Bukan Cinta, tapi Monyet
Aku berdiri sejenak di depan sebuah
gerbang besar dengan tulisan SMK Angkasa Dharma Palembang. Angin pagi berhembus
pelan, membuat ujung-ujung kerudungku yang kubiarkan mejuntai melambai-lambai
kesana-sini. Banyak gadis-gadis dan juga beberapa lelaki sebayaku yang
melewatiku dan masuk ke gerbang hitam yang tampak seperti ingin menelan apapun
di depannya.
Aku menghela napas berat, kemudian
menggeret kaki ku yang tiba-tiba terasa kaku melewati gerbang hingga masuk ke
lapangan basket.
Namaku Sania Dwi. Biasa dipanggil Sani
di sekolah. Umurku genap enambelas tahun bulan Mei lalu. Akhir-akhir ini aku
merasa gelisah. Entah kenapa, seperti ada gumpalan yang mengganjal di sisi
kanan otakku.
Ekor mataku liar hingga mendapati
sesuatu di lapangan parkir yang jauhnya sekitar limabelas meter dari tempat
berdiri ku sekarang. Sebuah sepeda motor matic warna ungu. Dan entah kenapa aku
tersipu malu setelah itu.
Aku berhenti kembali di dua langkah
sebelum sampai di ambang pintu kelas dengan tulisan XI Akuntansi F diatasnya.
Lalu dengan sengaja menolehkan kepala ku ke samping kanan. Dan di kejauhan aku
dapat melihat sesosok lelaki tampan, rambut nya disisir rapi. Aku yakin
rambutnya tak akan berantakan meski badai menerpanya. Kaki nya yang panjang
membuat sosok itu makin sempurna di mataku.

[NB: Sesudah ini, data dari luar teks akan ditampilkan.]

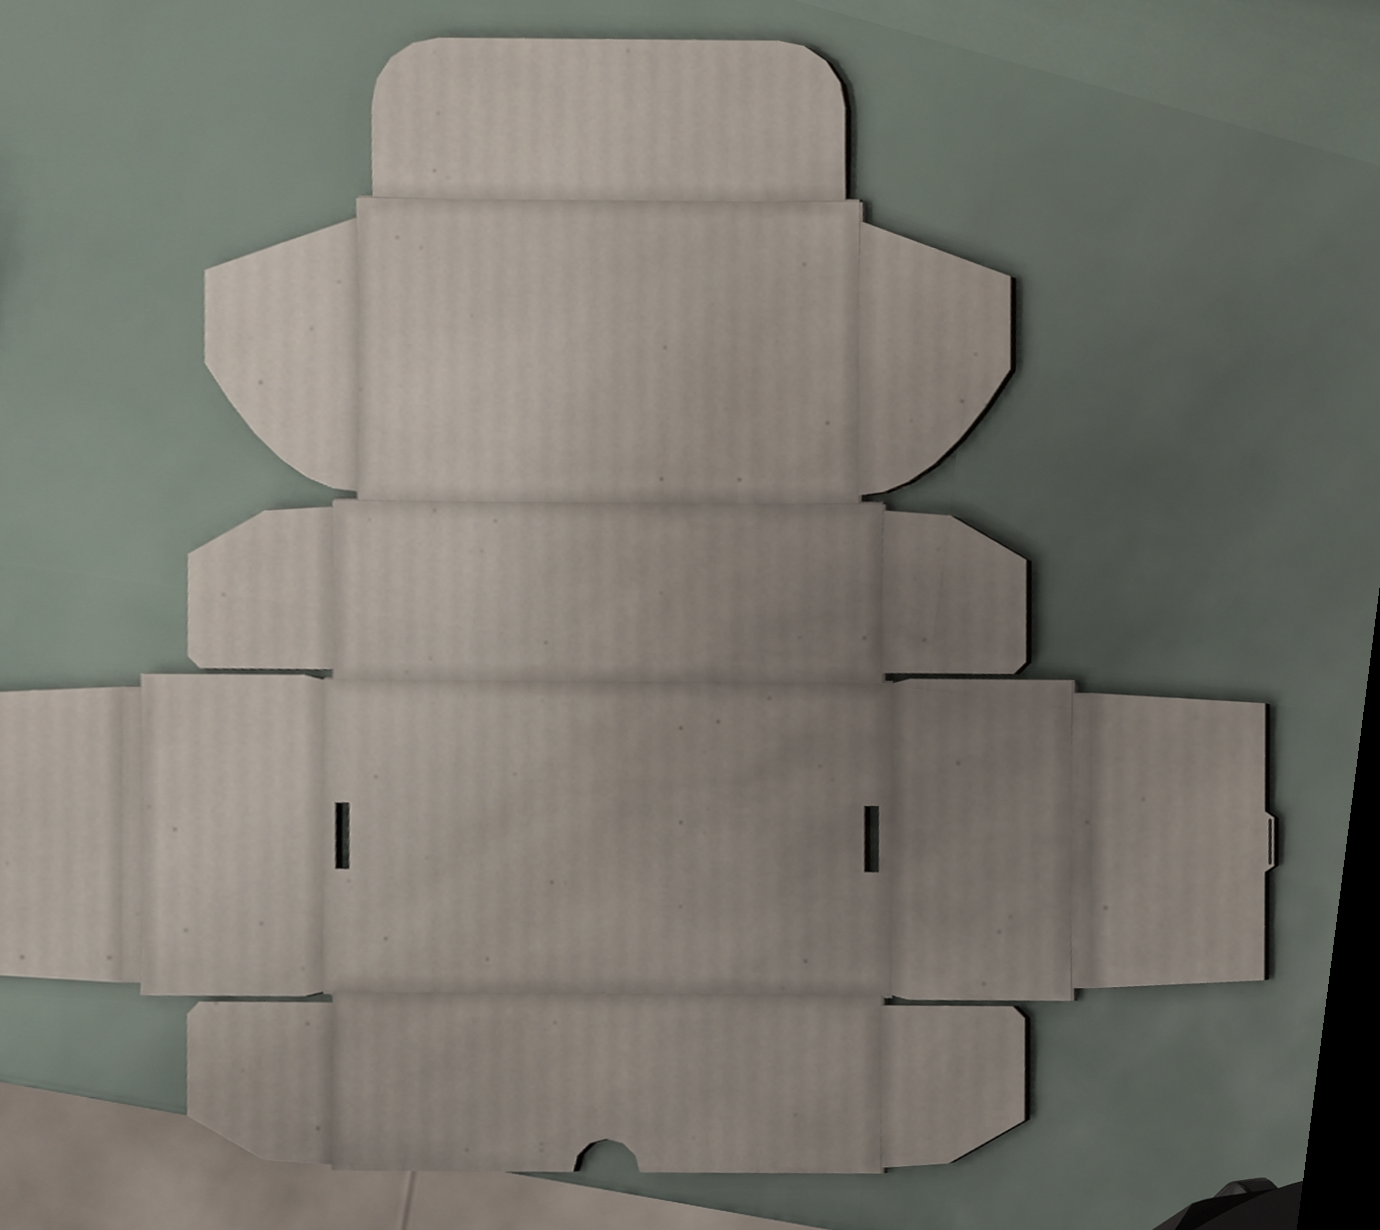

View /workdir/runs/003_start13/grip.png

“Oh, Kak Gevy…” gumam ku kagum.
“San?” suara yang memanggil nama
singkatku itu nyaris membuat ku jatuh terduduk. Dini, teman sekelasku tengah
memergokiku di ambang pintu. Ia tersenyum penuh arti.
“Kenapa?” jawabku sambil kembali bersikap
normal.
“Sani, piket jangan lupa!” suara khas
milik Nika terdengar dari dalam kelas.
“Tuh, kamu sudah dipanggil. Sudah dulu
ya memandang Kak Gevy-nya,” seru Dini
kembali sambil menutup sebagian wajahnya dengan bagian jilbabnya yang terjuntai
agar tawanya tidak pecah.
Dan setelah itu ia pergi entah kemana.
Lantas aku berniat untuk segera piket sebelum Fito si ketua kelas mulai
mengeluarkan jurus sindir-menyindir-ria-nya yang menusuk.
***
“Sania, Nina dan Dini, silahkan ke ruang
perpustakaan sekarang,” ujar Bu Sinta, guru mata pelajaran Matematika sekaligus
guru pembimbing kami untuk belajar persiapan olimpiade Matematika.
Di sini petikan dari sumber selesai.